Ricinocarpos oliganthus
- Conservation status: Priority One — Poorly Known Taxa (DEC)

Scientific classification
- Kingdom: Plantae
- Clade: Tracheophytes
- Clade: Angiosperms
- Clade: Eudicots
- Clade: Rosids
- Order: Malpighiales
- Family: Euphorbiaceae
- Genus: Ricinocarpos
- Species: R. oliganthus
- Binomial name: Ricinocarpos oliganthus Halford & R.J.F.Hend.

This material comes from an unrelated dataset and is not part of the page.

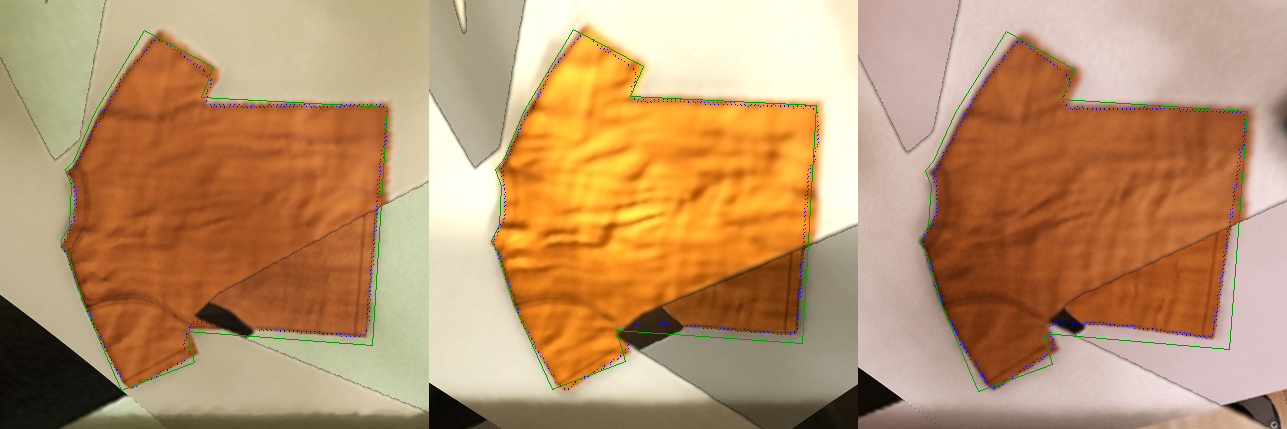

= Ricinocarpos oliganthus =

- Genus: Ricinocarpos
- Species: oliganthus
- Authority: Halford & R.J.F.Hend.
- Conservation status: P1

Species of shrub

Ricinocarpos oliganthus is a species of flowering plant in the family Euphorbiaceae and is endemic to a small area in the south-west of Western Australia. It is a monoecious shrub with linear to narrowly oblong leaves and white to creamy white flowers arranged singly on the ends of branchlets.

==Description==
Ricinocarpos oliganthus is a monoecious shrub that typically grows to height of up to about 1.8 m, its young branchlets more or less glabrous. The leaves are linear to narrowly oblong, 6–10 mm long and 0.8–1.3 mm wide. The upper surface of the leaves is glabrous and the lower surface is covered with white, star-shaped hairs. The flowers are arranged singly on the ends of branchlets with 5 sepals joined at the base and 5 white to creamy white petals. Male flowers are on a slender pedicel 3–5 mm long, the sepal lobes 3.0–3.5 mm long and 1.5–2.0 mm wide. The petals of male flowers are 7.0–7.5 mm long and about 2.8 mm wide and there are about 45 stamens in a central column about 3 mm long. Female flowers are on a stout pedicel 3–4 mm long, the sepal lobes 3.0–3.5 mm long and 2.0–2.4 mm wide. The petals of female flowers are 4.0–4.2 mm long and 1.5–2.2 mm wide. Flowering has been observed in June, and the fruit is an elliptic capsule 7.5–8.0 mm long.

==Taxonomy and naming==
Ricinocarpos oliganthus was first formally described in 2007 by David Halford and Rodney John Francis Henderson in the journal Austrobaileya from specimens collected near the Canna siding in 1996. The specific epithet (oliganthus) means "few-flowered".

==Distribution and habitat==
This species grows is only known from near Morawa in the Avon Wheatbelt bioregion of south-western Western Australia, where it grows in scrub with mallee eucalypts.

==Conservation status==
Ricinocarpos oliganthus is listed as "Priority One" by the Western Australian Government Department of Biodiversity, Conservation and Attractions, meaning that it is known from only one or a few locations that are potentially at risk.